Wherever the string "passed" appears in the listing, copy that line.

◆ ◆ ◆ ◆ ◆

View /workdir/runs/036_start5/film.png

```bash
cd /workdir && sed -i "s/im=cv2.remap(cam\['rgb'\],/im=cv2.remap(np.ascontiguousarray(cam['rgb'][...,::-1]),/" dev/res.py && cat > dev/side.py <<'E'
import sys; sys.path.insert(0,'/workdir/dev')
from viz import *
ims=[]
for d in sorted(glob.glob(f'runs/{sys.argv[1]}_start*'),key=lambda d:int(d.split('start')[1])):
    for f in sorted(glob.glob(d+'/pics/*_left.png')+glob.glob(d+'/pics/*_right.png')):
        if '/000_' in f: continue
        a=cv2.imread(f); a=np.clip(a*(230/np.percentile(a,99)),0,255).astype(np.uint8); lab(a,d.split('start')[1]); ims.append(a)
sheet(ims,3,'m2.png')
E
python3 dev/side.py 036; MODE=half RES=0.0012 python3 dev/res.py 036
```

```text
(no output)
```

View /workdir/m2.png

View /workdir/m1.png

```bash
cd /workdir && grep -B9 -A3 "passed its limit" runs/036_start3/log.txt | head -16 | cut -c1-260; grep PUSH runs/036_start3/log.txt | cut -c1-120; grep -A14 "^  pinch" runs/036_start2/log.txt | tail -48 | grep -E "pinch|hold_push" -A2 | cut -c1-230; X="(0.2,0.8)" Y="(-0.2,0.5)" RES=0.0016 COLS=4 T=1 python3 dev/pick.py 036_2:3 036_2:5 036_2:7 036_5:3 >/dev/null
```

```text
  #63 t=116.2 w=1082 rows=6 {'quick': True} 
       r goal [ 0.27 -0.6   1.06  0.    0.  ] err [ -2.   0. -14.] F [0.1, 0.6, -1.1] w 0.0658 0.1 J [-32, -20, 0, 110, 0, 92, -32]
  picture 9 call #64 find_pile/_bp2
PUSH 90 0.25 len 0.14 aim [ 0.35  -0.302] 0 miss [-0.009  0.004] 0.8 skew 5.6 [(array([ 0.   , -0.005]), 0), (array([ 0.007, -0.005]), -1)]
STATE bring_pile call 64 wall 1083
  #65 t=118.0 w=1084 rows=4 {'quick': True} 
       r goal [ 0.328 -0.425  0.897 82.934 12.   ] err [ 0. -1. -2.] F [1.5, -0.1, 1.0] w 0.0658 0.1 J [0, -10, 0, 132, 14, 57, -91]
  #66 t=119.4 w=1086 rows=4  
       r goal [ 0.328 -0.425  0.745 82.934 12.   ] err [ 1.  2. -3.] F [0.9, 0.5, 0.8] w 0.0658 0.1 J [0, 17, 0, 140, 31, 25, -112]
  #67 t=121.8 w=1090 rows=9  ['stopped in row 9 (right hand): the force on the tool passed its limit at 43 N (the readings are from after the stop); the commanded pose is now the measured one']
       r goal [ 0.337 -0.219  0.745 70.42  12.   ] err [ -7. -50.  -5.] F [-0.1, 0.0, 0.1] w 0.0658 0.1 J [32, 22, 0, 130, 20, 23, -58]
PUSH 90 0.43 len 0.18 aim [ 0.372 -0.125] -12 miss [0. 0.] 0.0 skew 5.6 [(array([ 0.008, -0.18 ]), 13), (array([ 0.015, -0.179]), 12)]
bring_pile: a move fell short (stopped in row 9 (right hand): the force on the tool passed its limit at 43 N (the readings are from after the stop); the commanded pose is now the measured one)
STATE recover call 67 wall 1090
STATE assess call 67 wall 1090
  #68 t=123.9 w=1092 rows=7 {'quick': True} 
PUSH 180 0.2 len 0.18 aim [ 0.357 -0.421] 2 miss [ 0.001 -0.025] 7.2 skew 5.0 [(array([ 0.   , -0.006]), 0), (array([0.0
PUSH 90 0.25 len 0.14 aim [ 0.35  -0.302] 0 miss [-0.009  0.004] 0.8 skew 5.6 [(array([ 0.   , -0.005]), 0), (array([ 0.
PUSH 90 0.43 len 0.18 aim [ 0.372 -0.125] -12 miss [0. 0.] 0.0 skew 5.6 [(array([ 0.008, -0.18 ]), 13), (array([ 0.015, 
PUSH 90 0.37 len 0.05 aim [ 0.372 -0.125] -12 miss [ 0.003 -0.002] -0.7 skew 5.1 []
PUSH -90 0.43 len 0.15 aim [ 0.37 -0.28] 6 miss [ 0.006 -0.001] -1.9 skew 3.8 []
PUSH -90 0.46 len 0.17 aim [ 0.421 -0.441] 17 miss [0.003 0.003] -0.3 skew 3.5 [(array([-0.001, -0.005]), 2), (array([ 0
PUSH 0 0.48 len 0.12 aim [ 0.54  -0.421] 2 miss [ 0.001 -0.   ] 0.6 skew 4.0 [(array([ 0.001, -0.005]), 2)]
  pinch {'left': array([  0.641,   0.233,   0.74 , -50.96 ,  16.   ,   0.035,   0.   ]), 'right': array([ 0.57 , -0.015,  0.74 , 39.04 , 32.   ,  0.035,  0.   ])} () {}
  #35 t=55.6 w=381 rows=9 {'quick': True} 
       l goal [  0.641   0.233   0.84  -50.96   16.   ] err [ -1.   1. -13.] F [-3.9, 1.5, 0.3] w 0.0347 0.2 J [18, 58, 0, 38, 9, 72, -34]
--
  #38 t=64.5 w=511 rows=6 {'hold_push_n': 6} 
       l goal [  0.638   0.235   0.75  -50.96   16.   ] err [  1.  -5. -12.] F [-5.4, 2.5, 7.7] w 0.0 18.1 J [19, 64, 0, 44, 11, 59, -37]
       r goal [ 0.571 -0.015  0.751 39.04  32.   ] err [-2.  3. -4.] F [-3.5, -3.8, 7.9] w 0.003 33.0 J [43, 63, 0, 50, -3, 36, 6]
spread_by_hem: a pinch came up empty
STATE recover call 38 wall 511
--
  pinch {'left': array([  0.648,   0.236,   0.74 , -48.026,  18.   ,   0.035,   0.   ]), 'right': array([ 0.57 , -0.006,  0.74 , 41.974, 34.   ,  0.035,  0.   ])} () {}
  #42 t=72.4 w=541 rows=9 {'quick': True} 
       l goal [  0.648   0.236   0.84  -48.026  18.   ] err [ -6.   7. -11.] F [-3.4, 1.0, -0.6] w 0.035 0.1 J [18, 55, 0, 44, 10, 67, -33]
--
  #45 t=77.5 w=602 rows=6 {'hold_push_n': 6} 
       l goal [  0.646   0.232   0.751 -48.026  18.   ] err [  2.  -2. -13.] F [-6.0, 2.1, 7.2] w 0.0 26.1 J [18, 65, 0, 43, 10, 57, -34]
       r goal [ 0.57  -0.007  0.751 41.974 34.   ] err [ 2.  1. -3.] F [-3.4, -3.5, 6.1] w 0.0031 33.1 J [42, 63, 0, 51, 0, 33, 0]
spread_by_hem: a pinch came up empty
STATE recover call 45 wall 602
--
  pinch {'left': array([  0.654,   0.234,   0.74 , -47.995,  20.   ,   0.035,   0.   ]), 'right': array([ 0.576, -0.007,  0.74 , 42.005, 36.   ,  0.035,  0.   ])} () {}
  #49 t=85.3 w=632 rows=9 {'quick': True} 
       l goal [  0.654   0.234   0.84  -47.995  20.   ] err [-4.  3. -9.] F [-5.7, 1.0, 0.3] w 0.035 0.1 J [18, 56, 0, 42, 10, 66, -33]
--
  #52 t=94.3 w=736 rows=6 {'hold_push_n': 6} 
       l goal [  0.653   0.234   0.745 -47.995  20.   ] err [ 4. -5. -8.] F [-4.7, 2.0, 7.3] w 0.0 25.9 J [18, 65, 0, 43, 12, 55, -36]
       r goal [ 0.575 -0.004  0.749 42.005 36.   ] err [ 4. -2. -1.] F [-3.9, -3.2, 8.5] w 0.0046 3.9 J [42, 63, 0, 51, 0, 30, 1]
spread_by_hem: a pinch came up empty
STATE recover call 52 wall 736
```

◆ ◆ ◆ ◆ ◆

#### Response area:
cd /workdir && grep -B9 -A3 "passed its limit" runs/036_start3/log.txt | head -16 | cut -c1-260; grep PUSH runs/036_start3/log.txt | cut -c1-120; grep -A14 "^  pinch" runs/036_start2/log.txt | tail -48 | grep -E "pinch|hold_push" -A2 | cut -c1-230; X="(0.2,0.8)" Y="(-0.2,0.5)" RES=0.0016 COLS=4 T=1 python3 dev/pick.py 036_2:3 036_2:5 036_2:7 036_5:3 >/dev/null
  #67 t=121.8 w=1090 rows=9  ['stopped in row 9 (right hand): the force on the tool passed its limit at 43 N (the readings are from after the stop); the commanded pose is now the measured one']
bring_pile: a move fell short (stopped in row 9 (right hand): the force on the tool passed its limit at 43 N (the readings are from after the stop); the commanded pose is now the measured one)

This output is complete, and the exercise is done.